In the ecclesiastical field he has served as an Evangelist for the Presbyterian Church of Ghana (1982–86), Second Minister for the Presbyterian Congregation in Sunyani (1989–90), the Minister In-Charge of the Presbyterian Congregation in London (1996–98), and the District Minister of Presbyterian Churches in London (2010–11). He has also served in a variety of other roles within the church. He was the Co-ordinator for PCG Northern Outreach Programme in Accra (1998–2000), the Pioneer Co-ordinator for Northern Outreach Programme in Kumasi 1990-93), and the Acting Director for the Presbyterian Lay Training Centre in Tamale (2003–04). He has as well served as the International Deputy Director of the Lausanne Movement in Africa (2004-07).

In the academic field he has taught at a number of different institutions. He has served in India as the Visiting Lecturer at SAIACS in Bangalore (2001–05), the Senior Lecturer at Henry Martyn Institute in Hyderabad (2000–01), and the Senior Lecturer at Union Biblical Seminary in Pune (2001–03). Additionally, he was also the Senior Research Fellow at the Akrofi-Christaller Institute in Ghana (2004–08), the Visiting Senior Lecturer at George Whitefield College in Cape Town (2001-12), the Visiting Senior Lecturer at Pentecost University College in Accra (2005–10), the Founding Director of Interfaith Research & Resource Centre in Accra (2006–08), the Director for the Centre of Islamic Studies in London (2008–11), and the Professor of World Christianity & Islam and Director of International Programs at Columbia Theological Seminary (2011–19). In 2019, he became the Founding Executive Director of The Sanneh Institute, at the University of Ghana and, co-currently in the 2019–2020 academic year, served as Visiting Professor of World Christianity at Yale Divinity School.

==Islam and Christianity==
In addition to speaking around the world, Azumah has written a number of books and has contributed to a large range of publications. He is a strong advocate for ecumenical dialogue between Islam and Christianity.

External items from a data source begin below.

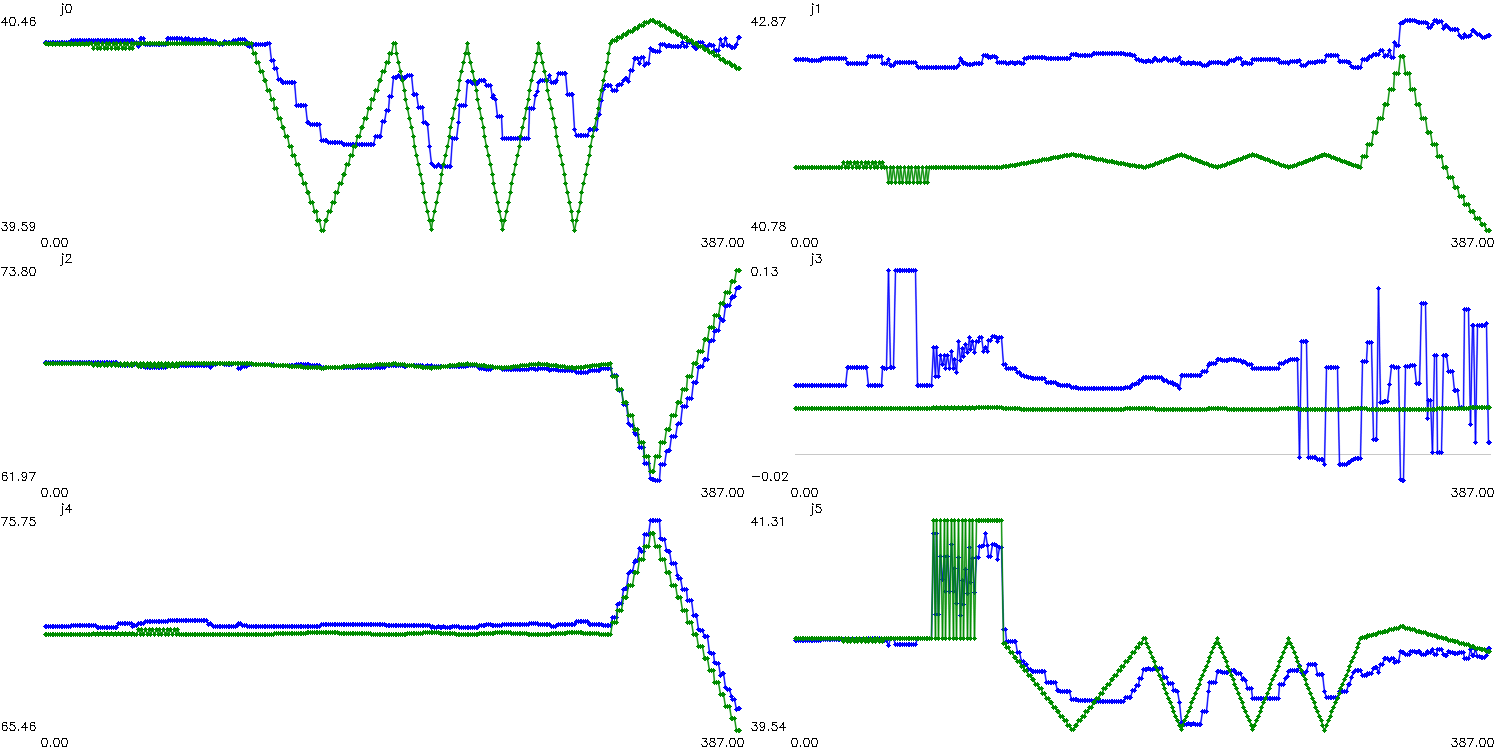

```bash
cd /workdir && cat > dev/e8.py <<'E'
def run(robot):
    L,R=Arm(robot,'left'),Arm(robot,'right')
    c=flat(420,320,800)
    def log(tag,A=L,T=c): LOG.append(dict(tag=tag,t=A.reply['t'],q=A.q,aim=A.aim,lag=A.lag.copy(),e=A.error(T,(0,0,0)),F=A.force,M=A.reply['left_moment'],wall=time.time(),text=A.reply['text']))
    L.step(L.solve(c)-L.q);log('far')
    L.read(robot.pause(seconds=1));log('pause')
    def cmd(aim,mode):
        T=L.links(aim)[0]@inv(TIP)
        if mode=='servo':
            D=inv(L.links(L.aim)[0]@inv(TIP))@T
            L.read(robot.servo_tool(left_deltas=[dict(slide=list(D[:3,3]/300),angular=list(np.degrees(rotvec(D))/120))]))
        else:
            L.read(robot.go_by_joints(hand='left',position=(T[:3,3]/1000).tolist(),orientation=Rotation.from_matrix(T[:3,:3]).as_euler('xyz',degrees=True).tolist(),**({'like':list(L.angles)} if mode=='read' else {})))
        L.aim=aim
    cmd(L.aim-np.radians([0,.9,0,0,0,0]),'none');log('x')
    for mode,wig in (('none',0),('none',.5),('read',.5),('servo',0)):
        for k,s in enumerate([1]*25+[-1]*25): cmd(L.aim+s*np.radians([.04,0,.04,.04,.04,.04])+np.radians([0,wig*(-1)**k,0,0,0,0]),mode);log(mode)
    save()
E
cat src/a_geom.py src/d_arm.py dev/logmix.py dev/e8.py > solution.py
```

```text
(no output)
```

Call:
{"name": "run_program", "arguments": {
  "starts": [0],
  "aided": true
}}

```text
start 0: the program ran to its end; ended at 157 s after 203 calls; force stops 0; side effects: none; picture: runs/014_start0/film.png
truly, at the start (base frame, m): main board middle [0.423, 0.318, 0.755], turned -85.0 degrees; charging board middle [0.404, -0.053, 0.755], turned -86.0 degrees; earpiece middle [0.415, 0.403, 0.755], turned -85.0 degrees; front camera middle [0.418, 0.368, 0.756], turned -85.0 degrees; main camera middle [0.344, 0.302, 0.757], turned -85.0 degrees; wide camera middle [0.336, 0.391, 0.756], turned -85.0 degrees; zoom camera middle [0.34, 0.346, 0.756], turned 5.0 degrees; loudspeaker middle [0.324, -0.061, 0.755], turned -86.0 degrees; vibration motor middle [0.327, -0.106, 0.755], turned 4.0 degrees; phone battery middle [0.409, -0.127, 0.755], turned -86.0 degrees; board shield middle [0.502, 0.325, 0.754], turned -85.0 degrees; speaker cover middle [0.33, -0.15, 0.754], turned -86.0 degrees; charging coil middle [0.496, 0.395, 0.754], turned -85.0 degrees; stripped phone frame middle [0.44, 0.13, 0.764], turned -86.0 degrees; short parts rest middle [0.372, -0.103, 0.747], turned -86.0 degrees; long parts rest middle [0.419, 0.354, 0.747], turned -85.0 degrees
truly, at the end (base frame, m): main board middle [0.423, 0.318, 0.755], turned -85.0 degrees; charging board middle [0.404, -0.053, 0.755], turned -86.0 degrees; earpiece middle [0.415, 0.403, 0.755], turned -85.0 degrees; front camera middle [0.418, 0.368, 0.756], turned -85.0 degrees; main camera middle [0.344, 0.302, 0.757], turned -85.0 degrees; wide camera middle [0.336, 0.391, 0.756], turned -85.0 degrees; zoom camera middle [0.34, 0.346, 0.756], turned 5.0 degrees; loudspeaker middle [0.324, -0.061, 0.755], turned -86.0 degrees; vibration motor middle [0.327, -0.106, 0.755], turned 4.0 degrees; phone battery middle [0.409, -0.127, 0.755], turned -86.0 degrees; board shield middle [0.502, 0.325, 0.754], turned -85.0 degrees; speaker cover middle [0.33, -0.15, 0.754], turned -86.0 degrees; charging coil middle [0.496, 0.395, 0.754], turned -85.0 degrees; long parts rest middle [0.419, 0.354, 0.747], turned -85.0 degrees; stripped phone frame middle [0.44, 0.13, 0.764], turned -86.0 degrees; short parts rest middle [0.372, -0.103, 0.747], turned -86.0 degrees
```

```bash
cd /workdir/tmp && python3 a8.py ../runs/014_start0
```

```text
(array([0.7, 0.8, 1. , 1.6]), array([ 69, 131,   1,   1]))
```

He identifies five faces of Islam as: "the missional face (the face that seeks to convert the world to Islam), the mystical face (the face that focuses more on spiritual things), the ideological or political face (the face that seeks to occupy the public sphere by implementing sharia or Islamic law), the militant face (this is the face of Islam that seeks to achieve its ends by the use of violence), and the progressive face (this face is usually self-critical and seek to reread the Koran in light of present realities)." He believes that many Christians only see Islam through one of these faces and urges them to see Islam instead as an amalgamation of them all.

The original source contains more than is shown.